第12話 逃さない
塔の周りの闇をあらかた消した後、塔の裏から続くあの道に足を踏み入れた。
「本気で行くのか?」
ルイスは後ろから何度も聞いてくるけれど、もちろん行く。
それに剣の訓練の話がなくても、私はこっちへ進むつもりだったのだ。
闇は、塔からこぼれ落ちてくるものと、この道の先から流れてくるものの二種類ある事に気づいていた。
二つの闇は、少し種類の違う闇だった。
この道の先にも闇を生む何かがあるはずなのだ。
木々に囲まれた細い道は、人が踏み固めただけのものだった。
闇は絨毯のように道にあった。
チルちゃん軍は今日も元気に闇を刺し、私の道を切り開いてくれている。
頼もしい。そして丸々とした後ろ姿が可愛い。
「ここを進むと、いつも寒気がするんだ。でも、今日は寒気がしない。何でだ」
後ろで呟くルイス。
「私が一緒にいるからだと思うわよ」
正確には、私とチルちゃん軍がいるおかげだ。
「そっか、確かに、奥様は頼もしいもんな」
納得するルイス。
段々、ルイスがチルちゃん達のように可愛く思えてきているので、そのうち丸々と太らせてみようと思っている。
進んだ道はそれほど長くなかった。
すぐに開けた広場のような場所に出た。
ここもまた闇で覆われていたけれど、涼しい風が吹いていた。
その風が、私の通った道の方へと闇をそっと押しやっていた。
そのせいか、闇もそれほど濃くなかった。
この風が闇を押しやるせいで、塔の辺りの闇がより濃くなっていたのだろうか。
チルちゃん達は、物珍しそうに広場の闇を消し始めた。
私も広場に出て、辺りを見回した。
確かに少人数で訓練するなら、十分な広さがあった。
小さな納屋もある。
必要なものは揃っているのだろう。
「さあ、気が済んだだろ。
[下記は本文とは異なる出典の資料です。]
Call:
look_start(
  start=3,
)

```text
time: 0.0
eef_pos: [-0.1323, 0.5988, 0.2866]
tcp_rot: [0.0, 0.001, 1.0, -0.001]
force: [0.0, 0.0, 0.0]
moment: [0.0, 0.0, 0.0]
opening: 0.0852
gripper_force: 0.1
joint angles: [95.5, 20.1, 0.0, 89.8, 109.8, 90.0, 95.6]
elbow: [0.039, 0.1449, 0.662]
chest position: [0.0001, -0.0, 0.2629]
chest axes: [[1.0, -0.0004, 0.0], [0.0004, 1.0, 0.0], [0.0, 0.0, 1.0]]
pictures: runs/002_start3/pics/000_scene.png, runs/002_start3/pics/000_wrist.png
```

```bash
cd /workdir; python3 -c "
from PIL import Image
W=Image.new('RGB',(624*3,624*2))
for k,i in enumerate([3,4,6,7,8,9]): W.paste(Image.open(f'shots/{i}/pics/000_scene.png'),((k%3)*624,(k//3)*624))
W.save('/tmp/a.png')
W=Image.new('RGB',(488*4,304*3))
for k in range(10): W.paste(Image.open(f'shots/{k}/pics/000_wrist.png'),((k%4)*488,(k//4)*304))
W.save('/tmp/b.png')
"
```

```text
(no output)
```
帰ろうぜ」
「まだよ」
まだ調べる事があるのだ。
辺りを眺めているうちに気がついたのだけれど、闇はある方から湧いている。
そちらへ向かって進もうとすると、
「奥様!そっちへ行っちゃ駄目だ!」とルイスに止められた。
「どうして?」
「俺たちも公爵様に止められてるんだ」
「だからどうして」
「どうしてって・・・」
ルイスは珍しく、ひどく思い悩んだ顔付きで私を見た。
「そちらは私の父と母が死んでいた場所だからだ」
不意に、脳が痺れるような良い声がした。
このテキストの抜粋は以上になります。